How to Tell If Your Kids Are in Distress
If your child exhibits signs and symptoms of stress, anxiety, or emotional turmoil after a divorce, they may be distressed.
Helping your child through a divorce may be one of the most challenging tasks you ever undertake as a parent. Not only must you deal with your own emotions, but you must also try to keep feelings of negativity, anger, or blame toward your spouse to yourself. Providing reassurance and stability to your children, at a time when you are hurting the most, is a tall order.
The good news is that many parents have been in your shoes and navigated this process successfully. The American Academy of Pediatrics has suggestions about the types of messages you should communicate to your children based on their stage of development and how to address unspoken questions they may have about divorce.
But what if, despite all your best efforts, your children are not adjusting to the change? How will you know? Depending on the age of your children, distress from divorce may present itself through different signs and symptoms.
Signs of distress in younger children
Anxiety. Though anxiety takes many forms, you are looking for a change in how much your child worries about or fears certain things. Are they becoming increasingly stressed about homework, tests, or making mistakes? Has your child started worrying about riding the school bus or making friends? Are they scared to leave your side? Are they obsessively worried about the weather or the future? Any of these could be signs that your child is suffering from anxiety.

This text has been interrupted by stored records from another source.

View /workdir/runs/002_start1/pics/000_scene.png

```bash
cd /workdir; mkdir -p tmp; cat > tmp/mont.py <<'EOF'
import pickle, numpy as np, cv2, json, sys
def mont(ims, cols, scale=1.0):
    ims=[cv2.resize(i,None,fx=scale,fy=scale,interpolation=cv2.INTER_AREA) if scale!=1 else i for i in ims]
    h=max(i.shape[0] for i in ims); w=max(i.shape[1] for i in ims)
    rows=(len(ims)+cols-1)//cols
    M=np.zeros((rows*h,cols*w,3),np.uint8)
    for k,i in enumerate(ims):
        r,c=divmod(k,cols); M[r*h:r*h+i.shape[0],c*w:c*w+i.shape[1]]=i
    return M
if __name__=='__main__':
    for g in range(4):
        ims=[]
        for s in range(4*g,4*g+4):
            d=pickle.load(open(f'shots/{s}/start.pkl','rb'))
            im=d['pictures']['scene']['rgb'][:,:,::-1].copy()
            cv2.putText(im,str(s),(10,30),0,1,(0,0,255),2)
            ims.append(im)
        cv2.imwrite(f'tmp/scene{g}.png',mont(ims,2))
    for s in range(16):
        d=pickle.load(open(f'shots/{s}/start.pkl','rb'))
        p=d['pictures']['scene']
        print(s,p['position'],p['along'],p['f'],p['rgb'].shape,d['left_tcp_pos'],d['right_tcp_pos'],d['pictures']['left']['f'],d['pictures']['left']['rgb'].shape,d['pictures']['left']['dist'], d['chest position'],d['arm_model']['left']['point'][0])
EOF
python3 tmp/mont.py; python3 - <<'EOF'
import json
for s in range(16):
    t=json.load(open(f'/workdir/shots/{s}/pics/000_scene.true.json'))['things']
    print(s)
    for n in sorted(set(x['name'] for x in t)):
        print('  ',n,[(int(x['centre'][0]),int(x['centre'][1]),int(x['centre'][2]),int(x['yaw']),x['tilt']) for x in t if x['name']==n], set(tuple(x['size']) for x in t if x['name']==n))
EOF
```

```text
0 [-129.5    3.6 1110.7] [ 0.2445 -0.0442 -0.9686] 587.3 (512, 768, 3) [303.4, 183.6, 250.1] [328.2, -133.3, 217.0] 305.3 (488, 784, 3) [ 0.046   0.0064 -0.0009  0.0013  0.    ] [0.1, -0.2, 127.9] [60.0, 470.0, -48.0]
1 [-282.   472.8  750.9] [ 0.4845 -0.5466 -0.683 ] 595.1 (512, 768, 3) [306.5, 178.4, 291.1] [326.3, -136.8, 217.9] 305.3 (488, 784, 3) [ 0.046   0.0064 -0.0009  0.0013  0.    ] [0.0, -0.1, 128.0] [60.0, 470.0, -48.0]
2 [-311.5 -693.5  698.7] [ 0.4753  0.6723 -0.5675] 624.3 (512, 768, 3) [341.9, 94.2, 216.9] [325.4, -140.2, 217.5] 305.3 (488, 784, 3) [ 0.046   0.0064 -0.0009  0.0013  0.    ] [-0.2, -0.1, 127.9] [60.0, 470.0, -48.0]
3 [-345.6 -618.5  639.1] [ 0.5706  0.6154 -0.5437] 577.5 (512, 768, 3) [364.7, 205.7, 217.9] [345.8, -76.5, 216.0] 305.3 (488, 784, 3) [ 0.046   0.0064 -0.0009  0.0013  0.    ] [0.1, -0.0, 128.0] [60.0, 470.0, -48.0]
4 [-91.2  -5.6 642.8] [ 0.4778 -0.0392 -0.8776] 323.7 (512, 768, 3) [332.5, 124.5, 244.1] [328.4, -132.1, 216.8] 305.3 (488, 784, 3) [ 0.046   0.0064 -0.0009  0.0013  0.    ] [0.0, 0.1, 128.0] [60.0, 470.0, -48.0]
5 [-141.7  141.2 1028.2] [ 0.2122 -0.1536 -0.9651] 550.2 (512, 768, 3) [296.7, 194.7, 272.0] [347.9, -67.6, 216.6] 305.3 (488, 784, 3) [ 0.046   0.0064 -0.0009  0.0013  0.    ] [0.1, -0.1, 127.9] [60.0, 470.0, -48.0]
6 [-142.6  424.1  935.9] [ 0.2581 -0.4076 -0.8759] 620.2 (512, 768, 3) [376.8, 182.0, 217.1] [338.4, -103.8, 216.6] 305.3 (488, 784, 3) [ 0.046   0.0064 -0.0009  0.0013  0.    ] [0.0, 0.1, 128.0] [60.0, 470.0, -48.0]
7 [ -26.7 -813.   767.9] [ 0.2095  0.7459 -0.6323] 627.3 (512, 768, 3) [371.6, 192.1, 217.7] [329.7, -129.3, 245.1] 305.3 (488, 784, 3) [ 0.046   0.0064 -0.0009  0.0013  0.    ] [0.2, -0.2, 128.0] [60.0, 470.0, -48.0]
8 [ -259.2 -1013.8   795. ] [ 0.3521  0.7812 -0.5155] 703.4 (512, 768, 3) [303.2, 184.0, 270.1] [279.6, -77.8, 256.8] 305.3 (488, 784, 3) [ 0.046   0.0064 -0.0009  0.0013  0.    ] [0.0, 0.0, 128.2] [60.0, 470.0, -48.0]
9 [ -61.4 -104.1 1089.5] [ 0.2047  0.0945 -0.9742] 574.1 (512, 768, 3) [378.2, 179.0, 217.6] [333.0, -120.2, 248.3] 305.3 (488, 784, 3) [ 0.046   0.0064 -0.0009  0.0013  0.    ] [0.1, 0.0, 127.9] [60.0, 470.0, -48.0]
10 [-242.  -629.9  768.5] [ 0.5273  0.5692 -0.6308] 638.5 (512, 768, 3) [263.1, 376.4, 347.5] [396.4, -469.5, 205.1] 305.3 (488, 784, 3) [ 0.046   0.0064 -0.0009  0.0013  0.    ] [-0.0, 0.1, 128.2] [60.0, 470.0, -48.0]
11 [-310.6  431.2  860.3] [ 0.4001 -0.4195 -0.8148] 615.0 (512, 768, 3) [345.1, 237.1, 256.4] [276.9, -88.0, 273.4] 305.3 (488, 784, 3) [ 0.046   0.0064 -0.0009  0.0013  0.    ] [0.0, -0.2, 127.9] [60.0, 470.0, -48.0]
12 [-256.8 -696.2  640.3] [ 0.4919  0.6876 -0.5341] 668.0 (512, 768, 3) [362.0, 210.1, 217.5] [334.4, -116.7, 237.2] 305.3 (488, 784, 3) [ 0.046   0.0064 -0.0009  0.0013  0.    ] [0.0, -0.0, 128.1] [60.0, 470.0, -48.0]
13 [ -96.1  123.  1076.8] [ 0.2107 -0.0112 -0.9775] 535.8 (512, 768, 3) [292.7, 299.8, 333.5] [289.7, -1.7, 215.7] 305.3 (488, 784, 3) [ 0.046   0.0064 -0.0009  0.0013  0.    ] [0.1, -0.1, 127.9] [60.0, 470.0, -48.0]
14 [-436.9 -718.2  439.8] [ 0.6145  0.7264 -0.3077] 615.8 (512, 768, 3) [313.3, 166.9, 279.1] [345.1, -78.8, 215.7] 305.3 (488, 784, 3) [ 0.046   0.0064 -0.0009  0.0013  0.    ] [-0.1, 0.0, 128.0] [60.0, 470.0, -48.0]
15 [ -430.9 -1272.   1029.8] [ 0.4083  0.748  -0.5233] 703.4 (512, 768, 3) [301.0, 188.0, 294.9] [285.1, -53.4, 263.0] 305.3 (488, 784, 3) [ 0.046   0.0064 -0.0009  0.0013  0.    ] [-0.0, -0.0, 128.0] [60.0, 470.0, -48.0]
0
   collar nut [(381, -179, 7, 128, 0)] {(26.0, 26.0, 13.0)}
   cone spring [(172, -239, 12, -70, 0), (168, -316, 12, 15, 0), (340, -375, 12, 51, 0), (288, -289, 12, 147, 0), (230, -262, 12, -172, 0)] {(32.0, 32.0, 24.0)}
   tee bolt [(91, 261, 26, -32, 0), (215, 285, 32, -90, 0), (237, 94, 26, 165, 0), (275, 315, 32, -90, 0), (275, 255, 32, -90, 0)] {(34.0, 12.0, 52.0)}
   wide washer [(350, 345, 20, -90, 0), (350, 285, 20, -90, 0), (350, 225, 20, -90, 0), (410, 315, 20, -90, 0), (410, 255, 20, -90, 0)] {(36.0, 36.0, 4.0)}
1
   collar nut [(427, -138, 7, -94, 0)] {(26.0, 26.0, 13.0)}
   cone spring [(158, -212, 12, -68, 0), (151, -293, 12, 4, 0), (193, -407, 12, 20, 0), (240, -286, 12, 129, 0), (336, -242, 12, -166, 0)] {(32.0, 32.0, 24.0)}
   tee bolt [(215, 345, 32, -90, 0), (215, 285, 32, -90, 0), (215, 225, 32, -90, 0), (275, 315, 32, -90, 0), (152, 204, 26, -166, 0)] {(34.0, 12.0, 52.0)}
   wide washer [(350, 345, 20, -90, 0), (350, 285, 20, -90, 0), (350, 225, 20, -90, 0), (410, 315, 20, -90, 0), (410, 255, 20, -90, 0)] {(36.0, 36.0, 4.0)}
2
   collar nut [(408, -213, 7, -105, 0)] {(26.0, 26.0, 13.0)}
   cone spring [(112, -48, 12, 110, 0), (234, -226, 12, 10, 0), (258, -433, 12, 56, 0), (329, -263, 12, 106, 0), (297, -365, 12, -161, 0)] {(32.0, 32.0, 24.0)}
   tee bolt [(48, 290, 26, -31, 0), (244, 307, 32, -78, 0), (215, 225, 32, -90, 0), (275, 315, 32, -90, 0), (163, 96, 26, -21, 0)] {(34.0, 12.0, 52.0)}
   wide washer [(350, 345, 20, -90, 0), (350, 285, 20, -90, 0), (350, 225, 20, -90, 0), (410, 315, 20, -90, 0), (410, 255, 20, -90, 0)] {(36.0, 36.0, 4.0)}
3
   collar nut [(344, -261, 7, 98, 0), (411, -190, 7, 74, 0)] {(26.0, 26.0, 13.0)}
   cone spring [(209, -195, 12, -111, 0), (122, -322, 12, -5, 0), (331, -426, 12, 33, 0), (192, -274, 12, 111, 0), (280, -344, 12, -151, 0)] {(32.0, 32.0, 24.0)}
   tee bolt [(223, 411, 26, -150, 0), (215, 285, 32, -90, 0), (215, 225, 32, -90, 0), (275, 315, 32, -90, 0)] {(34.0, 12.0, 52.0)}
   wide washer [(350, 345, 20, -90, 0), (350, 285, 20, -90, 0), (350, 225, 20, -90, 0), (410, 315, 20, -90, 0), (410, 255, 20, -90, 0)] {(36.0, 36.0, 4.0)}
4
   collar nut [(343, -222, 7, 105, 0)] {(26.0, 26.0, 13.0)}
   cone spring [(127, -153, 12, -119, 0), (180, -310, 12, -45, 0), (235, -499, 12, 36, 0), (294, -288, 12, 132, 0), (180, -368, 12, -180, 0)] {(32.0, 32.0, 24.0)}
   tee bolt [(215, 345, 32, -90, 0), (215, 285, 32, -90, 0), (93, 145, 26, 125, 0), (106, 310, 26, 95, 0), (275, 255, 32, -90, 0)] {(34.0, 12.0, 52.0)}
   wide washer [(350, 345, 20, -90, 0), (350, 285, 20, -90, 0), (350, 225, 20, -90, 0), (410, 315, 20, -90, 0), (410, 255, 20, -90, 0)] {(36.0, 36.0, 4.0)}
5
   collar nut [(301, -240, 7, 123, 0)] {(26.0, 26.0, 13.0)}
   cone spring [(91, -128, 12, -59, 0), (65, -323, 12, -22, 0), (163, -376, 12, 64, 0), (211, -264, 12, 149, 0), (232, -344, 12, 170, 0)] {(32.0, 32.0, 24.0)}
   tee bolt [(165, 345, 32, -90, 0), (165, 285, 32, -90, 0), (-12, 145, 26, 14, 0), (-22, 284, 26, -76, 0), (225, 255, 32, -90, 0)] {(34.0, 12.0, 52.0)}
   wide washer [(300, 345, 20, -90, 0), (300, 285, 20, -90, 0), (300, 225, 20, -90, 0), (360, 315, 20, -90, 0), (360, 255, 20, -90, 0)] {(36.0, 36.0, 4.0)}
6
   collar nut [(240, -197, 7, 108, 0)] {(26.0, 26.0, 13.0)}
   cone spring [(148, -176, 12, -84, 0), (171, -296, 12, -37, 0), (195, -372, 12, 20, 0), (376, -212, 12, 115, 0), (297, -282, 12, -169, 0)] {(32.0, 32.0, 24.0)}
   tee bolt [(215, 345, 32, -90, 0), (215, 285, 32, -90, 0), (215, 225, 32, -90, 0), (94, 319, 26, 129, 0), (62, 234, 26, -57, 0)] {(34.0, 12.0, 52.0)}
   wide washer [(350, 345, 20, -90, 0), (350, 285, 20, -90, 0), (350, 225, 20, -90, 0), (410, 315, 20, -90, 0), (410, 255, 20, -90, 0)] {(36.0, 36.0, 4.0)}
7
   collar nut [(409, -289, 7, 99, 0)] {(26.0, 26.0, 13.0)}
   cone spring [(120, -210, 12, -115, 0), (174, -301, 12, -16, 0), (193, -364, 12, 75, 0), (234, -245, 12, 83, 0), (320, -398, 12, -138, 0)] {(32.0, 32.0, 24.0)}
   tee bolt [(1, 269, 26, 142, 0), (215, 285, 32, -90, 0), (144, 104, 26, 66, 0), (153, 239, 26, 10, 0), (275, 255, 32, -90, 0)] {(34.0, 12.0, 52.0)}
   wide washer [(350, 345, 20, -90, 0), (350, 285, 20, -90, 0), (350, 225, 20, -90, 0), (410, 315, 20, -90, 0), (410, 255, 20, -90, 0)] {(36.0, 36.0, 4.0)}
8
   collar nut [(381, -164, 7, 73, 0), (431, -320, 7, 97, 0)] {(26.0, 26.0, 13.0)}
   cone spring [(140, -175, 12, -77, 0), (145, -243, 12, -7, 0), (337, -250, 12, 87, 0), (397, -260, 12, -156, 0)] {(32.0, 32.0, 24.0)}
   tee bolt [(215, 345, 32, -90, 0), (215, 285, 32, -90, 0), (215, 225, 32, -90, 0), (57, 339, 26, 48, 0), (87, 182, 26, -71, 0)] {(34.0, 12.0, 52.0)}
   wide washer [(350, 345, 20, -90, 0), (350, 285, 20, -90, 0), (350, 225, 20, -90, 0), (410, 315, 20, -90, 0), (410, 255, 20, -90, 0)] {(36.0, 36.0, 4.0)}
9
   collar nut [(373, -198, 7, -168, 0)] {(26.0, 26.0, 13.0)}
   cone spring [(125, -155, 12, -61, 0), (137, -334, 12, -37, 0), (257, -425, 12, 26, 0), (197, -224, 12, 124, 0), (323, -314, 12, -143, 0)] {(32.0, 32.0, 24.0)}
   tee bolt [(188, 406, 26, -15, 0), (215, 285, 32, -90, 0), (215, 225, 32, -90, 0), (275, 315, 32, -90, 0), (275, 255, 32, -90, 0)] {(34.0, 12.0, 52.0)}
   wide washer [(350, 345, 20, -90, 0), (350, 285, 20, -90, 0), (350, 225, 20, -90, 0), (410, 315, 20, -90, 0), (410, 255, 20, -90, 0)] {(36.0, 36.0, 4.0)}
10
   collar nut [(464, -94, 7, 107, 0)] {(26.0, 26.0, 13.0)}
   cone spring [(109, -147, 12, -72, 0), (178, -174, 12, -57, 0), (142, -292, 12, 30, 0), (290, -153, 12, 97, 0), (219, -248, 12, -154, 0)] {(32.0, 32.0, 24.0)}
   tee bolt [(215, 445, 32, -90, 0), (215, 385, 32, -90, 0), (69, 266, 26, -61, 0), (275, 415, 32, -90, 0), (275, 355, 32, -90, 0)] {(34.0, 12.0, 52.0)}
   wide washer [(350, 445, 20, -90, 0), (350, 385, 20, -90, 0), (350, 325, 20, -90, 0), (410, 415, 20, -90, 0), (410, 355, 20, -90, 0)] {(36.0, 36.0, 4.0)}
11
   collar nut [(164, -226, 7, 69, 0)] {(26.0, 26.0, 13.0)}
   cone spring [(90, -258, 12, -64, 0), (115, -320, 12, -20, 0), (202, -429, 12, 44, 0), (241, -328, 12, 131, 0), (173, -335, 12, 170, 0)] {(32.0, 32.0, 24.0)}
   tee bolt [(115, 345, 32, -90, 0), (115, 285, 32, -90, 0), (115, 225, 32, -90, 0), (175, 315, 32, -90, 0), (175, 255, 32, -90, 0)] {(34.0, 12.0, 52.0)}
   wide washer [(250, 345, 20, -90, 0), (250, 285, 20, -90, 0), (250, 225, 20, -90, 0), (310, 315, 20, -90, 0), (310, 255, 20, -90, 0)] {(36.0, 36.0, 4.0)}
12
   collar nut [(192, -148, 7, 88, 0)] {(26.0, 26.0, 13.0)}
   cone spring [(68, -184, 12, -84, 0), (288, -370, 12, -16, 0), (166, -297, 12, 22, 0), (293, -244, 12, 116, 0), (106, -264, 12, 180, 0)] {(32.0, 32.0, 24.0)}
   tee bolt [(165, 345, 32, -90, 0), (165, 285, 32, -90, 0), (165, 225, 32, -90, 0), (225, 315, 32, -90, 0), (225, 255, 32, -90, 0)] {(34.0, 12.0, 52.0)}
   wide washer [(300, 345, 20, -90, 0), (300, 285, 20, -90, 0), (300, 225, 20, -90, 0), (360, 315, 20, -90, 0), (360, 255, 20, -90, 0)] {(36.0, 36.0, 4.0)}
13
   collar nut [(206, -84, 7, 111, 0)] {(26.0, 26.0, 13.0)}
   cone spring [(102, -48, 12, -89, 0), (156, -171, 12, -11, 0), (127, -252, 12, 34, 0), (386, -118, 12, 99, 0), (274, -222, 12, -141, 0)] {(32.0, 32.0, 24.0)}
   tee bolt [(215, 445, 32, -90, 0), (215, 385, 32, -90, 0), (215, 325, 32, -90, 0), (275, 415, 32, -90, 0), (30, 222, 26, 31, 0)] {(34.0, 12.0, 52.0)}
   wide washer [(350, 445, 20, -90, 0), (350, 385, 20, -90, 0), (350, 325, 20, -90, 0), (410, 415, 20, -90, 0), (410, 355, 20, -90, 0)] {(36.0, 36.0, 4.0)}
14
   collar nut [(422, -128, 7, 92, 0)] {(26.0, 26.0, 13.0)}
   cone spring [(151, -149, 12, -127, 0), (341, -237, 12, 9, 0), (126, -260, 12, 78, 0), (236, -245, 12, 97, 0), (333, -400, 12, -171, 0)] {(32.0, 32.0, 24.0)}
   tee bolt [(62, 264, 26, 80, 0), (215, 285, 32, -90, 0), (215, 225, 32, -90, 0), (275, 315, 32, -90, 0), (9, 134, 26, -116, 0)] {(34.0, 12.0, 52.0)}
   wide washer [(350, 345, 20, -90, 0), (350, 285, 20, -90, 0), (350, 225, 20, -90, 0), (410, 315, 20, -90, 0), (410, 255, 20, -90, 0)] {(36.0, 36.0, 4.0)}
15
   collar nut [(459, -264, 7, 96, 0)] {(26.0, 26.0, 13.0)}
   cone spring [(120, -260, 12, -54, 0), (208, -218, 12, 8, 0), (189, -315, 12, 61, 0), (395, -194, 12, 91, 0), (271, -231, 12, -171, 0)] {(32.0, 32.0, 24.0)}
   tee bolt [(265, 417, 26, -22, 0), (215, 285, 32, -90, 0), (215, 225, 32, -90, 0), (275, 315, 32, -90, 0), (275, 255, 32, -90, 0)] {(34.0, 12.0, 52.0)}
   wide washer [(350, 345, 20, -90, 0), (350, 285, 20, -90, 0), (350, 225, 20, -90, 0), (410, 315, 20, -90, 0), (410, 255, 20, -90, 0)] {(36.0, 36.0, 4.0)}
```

Illness. Anxiety can also present itself by making your child physically sick. Excessive stress and worrying can result in feeling shaky, jittery, or short of breath. Your child may suffer from frequent stomach aches or headaches as well.
Nightmares. A child may start having frequent bad dreams. Nightmares can be part of a child’s reaction to stress, anxiety, or trauma.
Bedwetting. Regressive behaviors such as bedwetting, baby talk, wanting a bottle again, or trouble sleeping through the night are all indications that your child is struggling emotionally.
Signs of distress in older children
Anger or Depression. Anger and sadness are natural emotional reactions to divorce, but if they go on for an extended period, it’s important to get help for your child. Some kids may become belligerent to the point that they are disruptive in school or disrespectful to adults and peers. Other children may show signs of depression such as feeling extremely sad and lonely, withdrawing from activities they used to love, having an extreme lack of energy, or exhibiting other changes in sleep, appetite, or self-esteem.
Behavior Changes. Impulsive behaviors like violent outbursts or exorbitant purchases may occur. Risky behaviors such as experimenting with drugs or alcohol, engaging in sexual activity, or even taking part in extreme or dangerous activities, needs to be addressed right away.
Poor Grades. A sudden struggle in school, reflected in your child’s grades, is a sign that they are in distress. Poor grades can be linked to stress, anxiety, depression, and more.
Self-Harm. It’s every parent’s worst nightmare for their child to have suicidal thoughts, but the reality is that suicide is the second-leading cause of death among 10 to 34 year old’s. If your child exhibits feelings of worthlessness, hopelessness, or social withdrawal, they could be considering suicide. Other signs to look out for include a sudden preoccupation with death, direct expression of feelings like wishing they were no longer here, or inflicting self-harm such as cutting, burning, or hitting themselves.
Don't ignore signs of distress in children
It’s important to pay extra attention to your children during and after a divorce by spending one-on-one time with them, taking an interest in their activities and friends, and regularly talking to their teachers, coaches, or other mentors. If you feel like your child is struggling, don’t wait to get help. Seeking assistance from a qualified therapist may be one of the most important decisions you ever make for your child’s long-term health and happiness.